Spending big on AI: So where’s the proof it’s working?

Business leaders must reassess ROI on AI using new frameworks that reflect productivity, capability shifts and long-term value creation, writes Jeffrey Tobias

I want to be upfront about something. I am not going to offer a formula for calculating the return on AI investment, because no reliable, universal one exists. What I can offer is a different way of framing the question, because I think most organisations are currently answering it with the wrong data, against the wrong benchmarks, over the wrong timeframe.

The evidence on AI’s value is, in fact, far more contested and more interesting than most corporate conversations acknowledge. Understanding the debate properly, I would argue, is a prerequisite for making good decisions about AI investment right now.

A genuinely contested question

The sceptical case deserves to be heard first. Goldman Sachs chief economist Jan Hatzius stated recently that AI’s contribution to US GDP growth in 2025 was ‘basically zero’, adding that there had been significant misreporting of its macroeconomic impact. A separate Goldman analysis of corporate earnings found no meaningful relationship between AI adoption and productivity at the economy-wide level. 

Daron Acemoglu, Professor of Economics at the Massachusetts Institute of Technology.JPG
MIT economist Daron Acemoglu suggests that AI is likely to increase total factor productivity by less than 0.66 per cent over the next decade. Photo: Supplied

Nobel Prize-winning MIT economist Daron Acemoglu has argued in a peer-reviewed paper in Economic Policy that AI is likely to increase total factor productivity by less than 0.66 per cent over the next decade. His deeper concern is what he calls ‘so-so automation’: AI deployments that allow companies to cut headcount without generating real productivity gains, eroding human capability while delivering nothing genuinely transformative.
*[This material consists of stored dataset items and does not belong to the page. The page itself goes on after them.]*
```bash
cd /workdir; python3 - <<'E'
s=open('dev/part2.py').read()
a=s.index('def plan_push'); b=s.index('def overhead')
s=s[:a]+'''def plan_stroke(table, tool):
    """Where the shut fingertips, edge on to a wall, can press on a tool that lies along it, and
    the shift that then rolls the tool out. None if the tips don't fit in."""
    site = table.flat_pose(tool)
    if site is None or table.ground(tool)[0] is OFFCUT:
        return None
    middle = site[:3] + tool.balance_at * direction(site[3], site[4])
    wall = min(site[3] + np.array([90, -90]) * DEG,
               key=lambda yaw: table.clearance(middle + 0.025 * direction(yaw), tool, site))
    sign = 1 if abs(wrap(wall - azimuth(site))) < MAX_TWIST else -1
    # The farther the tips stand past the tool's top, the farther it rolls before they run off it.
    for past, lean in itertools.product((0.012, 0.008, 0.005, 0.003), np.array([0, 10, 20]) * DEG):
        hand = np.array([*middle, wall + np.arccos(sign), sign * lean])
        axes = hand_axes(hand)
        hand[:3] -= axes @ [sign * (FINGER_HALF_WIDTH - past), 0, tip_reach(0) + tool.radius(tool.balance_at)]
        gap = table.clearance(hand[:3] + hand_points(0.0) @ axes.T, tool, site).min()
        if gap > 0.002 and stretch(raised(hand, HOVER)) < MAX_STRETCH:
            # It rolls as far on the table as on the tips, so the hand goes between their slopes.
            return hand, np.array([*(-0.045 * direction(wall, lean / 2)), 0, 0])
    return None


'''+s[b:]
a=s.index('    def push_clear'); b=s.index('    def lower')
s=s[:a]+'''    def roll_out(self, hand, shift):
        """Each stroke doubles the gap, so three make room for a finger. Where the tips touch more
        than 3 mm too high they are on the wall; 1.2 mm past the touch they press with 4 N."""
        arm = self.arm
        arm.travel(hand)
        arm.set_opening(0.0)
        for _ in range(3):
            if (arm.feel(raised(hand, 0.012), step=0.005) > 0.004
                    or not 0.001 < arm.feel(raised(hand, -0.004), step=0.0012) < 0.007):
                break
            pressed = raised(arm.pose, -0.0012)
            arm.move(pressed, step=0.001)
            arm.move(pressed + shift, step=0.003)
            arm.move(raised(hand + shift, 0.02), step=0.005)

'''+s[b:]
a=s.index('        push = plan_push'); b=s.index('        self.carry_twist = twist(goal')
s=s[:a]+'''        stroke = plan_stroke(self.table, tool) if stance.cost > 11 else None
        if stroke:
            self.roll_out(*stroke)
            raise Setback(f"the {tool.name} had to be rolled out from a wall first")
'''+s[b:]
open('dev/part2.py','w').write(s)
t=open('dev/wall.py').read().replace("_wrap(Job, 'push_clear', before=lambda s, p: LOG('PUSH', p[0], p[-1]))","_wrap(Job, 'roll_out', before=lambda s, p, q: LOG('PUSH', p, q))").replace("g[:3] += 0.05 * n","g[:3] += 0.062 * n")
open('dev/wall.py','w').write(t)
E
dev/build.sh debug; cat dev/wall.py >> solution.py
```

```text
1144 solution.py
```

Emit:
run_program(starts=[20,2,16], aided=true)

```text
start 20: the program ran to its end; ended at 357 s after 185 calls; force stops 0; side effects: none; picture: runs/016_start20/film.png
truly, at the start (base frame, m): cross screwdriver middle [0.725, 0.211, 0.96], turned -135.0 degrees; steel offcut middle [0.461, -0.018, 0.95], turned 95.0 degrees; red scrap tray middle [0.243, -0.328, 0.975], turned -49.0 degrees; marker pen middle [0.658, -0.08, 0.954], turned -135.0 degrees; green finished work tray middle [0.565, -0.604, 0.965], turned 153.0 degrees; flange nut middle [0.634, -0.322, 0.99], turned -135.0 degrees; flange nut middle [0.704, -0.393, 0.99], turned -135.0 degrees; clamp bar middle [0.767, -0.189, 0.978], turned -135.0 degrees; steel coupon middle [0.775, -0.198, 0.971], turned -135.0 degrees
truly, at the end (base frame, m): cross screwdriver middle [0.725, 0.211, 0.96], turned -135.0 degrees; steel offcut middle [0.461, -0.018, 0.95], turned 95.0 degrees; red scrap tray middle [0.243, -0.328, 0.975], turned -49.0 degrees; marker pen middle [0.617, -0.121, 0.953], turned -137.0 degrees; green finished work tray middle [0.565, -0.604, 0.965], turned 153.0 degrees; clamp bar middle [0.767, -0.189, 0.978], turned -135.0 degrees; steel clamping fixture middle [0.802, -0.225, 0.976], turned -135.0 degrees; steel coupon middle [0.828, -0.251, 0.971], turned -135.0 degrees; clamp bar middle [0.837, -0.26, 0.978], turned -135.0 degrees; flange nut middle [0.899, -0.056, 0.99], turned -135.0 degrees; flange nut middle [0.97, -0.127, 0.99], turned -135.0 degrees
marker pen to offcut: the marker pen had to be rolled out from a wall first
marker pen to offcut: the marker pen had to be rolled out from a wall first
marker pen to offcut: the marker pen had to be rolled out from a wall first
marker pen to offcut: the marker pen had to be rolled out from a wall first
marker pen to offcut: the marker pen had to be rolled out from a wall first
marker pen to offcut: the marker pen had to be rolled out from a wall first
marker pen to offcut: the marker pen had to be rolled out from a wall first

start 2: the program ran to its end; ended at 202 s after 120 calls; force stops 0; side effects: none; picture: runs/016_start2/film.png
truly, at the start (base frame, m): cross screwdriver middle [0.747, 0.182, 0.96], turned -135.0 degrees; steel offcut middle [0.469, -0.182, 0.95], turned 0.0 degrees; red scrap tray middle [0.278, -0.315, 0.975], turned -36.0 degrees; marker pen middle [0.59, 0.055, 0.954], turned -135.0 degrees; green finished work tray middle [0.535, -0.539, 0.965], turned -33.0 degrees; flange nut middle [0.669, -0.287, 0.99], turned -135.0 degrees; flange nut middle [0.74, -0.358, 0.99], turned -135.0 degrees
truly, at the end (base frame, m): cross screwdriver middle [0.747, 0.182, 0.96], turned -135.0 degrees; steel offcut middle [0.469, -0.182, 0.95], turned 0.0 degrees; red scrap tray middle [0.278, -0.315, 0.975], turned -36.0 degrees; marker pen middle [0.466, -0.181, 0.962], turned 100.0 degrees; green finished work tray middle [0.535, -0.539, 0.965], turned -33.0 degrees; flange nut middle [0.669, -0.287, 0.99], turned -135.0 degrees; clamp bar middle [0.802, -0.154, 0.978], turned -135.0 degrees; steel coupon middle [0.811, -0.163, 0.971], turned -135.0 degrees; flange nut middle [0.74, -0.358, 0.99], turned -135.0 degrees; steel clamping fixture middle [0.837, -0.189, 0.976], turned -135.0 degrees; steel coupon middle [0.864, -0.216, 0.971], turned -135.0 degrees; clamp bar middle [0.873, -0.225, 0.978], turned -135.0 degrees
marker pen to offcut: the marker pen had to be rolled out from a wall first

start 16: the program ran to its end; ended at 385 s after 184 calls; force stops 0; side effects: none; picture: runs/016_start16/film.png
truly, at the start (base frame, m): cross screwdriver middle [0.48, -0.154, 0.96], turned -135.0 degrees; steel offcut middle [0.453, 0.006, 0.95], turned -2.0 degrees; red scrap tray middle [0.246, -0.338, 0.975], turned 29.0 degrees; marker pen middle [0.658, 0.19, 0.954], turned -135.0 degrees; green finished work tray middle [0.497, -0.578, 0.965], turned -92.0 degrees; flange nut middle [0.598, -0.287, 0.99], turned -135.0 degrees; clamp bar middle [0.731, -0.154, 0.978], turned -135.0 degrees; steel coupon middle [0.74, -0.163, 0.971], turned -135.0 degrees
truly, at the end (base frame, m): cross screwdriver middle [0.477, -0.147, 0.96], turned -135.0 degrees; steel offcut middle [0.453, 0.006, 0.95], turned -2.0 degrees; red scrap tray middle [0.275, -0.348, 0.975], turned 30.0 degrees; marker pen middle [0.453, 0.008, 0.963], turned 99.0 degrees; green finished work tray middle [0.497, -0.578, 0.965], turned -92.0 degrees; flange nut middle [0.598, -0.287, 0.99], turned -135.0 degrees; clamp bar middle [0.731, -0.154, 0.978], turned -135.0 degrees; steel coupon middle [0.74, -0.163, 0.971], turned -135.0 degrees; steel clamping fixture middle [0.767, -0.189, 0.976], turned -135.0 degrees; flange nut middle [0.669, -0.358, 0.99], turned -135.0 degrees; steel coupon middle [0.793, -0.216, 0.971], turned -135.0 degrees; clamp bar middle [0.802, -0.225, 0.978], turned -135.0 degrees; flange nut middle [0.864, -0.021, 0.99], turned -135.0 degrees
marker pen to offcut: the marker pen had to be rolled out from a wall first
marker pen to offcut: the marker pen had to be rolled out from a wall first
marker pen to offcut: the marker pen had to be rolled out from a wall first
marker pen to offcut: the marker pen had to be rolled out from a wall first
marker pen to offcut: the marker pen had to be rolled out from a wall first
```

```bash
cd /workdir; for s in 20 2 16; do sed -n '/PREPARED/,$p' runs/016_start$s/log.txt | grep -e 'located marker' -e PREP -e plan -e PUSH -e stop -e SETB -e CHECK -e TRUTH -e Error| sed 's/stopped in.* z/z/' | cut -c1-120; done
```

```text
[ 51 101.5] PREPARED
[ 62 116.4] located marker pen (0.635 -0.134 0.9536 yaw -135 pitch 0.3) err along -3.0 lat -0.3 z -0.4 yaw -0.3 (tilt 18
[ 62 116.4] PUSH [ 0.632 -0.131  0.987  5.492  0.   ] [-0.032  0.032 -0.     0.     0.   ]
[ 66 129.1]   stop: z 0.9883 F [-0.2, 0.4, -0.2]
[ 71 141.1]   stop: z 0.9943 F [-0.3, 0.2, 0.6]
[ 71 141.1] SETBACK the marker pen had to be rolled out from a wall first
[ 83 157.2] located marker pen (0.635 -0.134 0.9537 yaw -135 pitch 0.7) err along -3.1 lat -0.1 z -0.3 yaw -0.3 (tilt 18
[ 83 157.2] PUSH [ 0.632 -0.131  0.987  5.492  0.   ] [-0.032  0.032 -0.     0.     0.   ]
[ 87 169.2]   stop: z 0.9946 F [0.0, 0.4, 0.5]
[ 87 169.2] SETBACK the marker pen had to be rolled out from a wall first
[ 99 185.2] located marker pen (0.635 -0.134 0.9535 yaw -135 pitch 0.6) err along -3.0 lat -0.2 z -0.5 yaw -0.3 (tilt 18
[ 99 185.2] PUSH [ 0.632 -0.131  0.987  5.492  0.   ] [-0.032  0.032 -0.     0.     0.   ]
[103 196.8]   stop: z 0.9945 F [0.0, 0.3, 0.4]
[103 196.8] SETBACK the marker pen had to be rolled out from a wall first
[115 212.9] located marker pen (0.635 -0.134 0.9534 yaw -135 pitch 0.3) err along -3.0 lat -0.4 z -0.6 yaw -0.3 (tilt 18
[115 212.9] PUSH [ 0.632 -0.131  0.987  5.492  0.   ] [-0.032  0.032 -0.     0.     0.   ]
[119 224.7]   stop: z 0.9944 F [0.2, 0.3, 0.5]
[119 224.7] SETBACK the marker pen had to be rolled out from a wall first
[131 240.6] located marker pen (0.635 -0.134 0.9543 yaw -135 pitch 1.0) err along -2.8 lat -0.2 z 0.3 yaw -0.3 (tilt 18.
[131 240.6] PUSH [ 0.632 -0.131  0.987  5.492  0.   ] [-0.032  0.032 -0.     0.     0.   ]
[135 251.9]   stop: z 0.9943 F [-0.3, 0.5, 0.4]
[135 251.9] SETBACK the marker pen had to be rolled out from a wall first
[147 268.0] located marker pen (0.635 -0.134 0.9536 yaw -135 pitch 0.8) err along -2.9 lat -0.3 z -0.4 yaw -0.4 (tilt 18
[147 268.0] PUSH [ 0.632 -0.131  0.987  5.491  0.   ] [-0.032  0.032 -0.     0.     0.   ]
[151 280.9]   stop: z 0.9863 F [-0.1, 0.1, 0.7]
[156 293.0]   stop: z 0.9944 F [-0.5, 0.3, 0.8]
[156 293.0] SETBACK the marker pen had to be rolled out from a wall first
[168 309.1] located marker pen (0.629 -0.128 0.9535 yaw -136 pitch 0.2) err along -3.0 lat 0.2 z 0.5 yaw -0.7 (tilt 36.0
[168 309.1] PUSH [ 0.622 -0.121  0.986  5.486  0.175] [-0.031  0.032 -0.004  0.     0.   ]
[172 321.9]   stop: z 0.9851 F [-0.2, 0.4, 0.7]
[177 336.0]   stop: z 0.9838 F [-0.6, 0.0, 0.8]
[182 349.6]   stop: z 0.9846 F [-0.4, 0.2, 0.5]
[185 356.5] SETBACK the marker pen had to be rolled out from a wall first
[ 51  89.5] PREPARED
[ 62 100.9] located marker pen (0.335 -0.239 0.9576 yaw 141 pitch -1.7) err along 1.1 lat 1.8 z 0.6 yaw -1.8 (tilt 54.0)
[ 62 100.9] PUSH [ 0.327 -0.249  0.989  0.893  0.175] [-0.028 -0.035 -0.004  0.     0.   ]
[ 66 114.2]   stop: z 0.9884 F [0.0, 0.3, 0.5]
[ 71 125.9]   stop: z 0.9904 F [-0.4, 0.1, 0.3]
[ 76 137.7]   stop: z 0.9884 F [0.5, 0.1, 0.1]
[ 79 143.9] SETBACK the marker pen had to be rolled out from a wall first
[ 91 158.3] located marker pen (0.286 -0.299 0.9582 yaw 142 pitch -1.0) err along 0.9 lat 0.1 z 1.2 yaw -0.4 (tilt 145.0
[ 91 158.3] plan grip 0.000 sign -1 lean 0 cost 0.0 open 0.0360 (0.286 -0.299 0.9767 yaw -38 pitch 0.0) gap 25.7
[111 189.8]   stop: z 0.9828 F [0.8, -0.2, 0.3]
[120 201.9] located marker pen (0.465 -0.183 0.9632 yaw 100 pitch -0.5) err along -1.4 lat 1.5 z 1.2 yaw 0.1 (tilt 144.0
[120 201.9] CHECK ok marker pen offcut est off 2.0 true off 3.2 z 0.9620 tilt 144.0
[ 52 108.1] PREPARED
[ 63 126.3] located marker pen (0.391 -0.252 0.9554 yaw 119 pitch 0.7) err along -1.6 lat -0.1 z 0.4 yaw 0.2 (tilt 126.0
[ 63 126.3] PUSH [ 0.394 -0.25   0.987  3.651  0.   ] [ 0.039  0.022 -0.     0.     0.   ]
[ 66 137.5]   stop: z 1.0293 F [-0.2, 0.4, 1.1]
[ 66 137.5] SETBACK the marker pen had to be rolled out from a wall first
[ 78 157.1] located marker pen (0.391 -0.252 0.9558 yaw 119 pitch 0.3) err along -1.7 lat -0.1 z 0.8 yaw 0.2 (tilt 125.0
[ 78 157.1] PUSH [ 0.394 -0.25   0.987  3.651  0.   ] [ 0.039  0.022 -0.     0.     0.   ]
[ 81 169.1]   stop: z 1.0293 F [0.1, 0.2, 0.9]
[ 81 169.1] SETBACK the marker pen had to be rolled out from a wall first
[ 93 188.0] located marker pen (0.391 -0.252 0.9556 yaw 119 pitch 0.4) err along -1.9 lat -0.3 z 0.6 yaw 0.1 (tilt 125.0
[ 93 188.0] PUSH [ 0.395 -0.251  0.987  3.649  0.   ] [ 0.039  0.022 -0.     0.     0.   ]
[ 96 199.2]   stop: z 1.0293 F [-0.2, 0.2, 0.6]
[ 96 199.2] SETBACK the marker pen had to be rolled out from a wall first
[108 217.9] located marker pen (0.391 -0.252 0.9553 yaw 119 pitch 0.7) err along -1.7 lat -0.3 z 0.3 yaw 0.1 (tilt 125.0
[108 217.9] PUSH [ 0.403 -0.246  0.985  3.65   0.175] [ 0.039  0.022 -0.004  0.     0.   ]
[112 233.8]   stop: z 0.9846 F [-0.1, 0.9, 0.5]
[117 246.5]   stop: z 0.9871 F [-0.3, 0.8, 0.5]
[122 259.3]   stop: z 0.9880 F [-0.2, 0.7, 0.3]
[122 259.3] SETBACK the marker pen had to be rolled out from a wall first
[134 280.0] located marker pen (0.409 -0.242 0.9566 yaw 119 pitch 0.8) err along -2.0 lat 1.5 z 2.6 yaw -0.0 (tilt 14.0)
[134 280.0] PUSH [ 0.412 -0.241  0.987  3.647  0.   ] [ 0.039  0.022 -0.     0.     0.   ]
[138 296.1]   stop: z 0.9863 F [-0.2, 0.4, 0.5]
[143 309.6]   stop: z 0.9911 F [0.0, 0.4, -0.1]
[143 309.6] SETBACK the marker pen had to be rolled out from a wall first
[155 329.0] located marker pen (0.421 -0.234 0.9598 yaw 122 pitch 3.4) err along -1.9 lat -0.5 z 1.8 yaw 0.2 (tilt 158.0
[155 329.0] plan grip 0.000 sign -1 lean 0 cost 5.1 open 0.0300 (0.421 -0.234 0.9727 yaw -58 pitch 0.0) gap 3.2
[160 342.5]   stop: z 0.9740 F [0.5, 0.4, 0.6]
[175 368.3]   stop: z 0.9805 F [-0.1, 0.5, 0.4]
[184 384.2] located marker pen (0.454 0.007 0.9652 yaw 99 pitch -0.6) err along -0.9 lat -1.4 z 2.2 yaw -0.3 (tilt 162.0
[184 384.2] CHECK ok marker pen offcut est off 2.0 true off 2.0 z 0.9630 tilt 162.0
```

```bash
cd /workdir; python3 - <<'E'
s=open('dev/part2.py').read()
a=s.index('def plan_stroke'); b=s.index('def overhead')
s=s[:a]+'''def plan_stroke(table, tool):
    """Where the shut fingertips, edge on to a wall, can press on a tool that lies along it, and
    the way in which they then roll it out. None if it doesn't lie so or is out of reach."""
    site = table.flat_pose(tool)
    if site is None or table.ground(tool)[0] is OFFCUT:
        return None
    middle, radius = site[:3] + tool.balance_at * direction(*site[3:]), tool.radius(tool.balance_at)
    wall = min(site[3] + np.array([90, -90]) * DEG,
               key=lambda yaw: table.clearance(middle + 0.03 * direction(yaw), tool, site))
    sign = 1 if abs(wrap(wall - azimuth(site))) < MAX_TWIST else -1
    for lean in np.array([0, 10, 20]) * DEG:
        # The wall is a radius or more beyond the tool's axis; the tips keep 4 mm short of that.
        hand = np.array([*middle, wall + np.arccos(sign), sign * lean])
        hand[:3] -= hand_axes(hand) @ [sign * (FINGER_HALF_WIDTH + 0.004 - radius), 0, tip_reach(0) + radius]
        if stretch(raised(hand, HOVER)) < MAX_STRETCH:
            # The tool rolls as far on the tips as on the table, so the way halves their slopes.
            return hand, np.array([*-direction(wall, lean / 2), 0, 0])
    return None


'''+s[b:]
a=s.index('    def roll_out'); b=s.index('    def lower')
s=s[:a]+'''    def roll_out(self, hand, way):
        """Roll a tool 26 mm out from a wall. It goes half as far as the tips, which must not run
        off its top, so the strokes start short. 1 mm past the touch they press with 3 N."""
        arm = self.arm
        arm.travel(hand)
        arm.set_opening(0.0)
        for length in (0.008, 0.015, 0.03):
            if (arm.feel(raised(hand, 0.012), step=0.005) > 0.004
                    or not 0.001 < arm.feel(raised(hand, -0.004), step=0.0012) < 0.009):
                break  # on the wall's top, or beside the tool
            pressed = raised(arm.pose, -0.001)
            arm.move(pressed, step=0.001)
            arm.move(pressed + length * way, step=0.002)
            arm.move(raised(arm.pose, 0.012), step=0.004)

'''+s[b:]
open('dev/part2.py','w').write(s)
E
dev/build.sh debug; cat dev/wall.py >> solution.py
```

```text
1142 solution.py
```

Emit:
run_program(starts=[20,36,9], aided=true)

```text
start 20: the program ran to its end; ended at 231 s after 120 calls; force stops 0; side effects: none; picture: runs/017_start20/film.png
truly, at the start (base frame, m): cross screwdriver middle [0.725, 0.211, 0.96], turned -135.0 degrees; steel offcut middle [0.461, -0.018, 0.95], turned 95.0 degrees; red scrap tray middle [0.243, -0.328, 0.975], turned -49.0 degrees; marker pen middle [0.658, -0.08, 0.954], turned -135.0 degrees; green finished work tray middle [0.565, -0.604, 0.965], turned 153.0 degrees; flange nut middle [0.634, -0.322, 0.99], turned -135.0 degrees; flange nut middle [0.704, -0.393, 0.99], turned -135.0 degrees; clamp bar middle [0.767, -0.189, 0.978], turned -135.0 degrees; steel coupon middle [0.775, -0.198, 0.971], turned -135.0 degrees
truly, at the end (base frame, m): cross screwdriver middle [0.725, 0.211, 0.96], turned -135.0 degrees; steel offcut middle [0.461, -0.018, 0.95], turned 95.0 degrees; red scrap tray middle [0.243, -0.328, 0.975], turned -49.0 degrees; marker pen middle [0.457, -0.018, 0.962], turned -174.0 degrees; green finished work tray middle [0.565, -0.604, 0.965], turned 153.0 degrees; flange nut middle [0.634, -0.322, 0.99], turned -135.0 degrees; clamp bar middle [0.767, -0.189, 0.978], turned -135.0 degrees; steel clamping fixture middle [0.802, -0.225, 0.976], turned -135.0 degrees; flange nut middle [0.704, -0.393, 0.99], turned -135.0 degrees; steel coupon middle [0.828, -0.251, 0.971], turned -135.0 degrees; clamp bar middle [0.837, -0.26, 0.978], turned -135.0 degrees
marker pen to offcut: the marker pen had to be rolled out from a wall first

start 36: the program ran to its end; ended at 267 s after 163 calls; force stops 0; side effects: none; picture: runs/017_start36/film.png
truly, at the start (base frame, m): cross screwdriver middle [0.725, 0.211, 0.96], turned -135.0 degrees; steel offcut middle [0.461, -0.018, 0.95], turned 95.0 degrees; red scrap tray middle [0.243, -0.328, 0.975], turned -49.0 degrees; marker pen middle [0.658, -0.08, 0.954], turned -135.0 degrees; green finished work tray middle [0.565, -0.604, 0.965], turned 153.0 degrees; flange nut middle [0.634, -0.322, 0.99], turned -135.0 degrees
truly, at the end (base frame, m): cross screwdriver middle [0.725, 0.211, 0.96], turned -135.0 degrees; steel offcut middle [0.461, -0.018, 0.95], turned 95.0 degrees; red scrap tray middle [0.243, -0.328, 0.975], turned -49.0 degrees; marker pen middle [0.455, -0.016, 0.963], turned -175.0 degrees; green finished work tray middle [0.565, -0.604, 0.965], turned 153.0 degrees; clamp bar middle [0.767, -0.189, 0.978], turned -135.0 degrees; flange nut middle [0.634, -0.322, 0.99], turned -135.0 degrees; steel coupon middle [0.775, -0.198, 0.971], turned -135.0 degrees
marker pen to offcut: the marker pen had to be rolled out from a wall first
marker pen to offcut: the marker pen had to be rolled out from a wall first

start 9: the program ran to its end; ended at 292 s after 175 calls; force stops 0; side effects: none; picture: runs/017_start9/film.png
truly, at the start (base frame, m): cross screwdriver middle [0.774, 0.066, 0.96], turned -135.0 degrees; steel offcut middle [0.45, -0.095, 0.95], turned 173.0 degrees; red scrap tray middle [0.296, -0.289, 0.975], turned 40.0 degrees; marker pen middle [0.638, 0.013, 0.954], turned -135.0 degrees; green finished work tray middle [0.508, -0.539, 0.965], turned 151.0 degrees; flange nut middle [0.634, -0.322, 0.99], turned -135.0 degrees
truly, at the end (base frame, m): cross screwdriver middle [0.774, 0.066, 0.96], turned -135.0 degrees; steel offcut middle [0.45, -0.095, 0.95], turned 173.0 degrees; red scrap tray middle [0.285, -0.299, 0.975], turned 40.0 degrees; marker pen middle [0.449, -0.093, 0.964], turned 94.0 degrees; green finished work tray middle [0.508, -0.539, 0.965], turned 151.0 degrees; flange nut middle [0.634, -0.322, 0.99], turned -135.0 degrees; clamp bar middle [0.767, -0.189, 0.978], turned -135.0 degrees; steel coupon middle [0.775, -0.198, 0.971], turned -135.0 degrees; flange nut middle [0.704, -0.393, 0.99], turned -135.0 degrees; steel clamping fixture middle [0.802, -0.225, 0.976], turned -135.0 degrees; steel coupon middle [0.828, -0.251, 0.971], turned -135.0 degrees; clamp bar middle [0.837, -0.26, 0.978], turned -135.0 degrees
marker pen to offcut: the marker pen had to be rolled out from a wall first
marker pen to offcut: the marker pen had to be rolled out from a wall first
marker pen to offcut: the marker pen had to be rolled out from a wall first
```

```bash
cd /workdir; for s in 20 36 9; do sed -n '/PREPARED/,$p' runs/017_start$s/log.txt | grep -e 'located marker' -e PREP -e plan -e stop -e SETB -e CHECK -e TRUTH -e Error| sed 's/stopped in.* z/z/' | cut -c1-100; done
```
These are serious arguments, and they should not be waved away. But they are, importantly, arguments about macroeconomic measurement over a 10-year horizon. They tell us less than is often assumed about what is happening inside individual organisations right now.

The measurement gap

Here is where the picture becomes more interesting. The same Goldman Sachs analysis that found no economy-wide signal also found that organisations successfully integrating AI into specific functions reported median productivity gains of around 30 per cent, primarily in software development and customer service. The absence of an aggregate signal is not evidence that AI is not working. It is evidence that the gains are concentrated and localised, not yet widespread enough to move national statistics.

A consistent pattern emerges across major industry surveys. McKinsey’s 2025 State of AI report, drawing on nearly 2000 executives across 105 countries, found that meaningful bottom-line impact remains rare: only 6 per cent of organisations qualify as high performers with an EBIT impact of 5 per cent or more. But those organisations share a common approach. They redesign workflows rather than bolting AI on top. They invest in people and process, not just platforms. And they are led by executives who actively champion adoption rather than delegating it to IT. 

Learn more: How AI is changing work and boosting economic productivity

Meanwhile, the Wharton Human-AI Research annual study found that three out of every four business leaders already report positive returns on their generative AI investments, while Google Cloud’s second annual ROI of AI study reported that 74 per cent of executives achieve ROI within the first year.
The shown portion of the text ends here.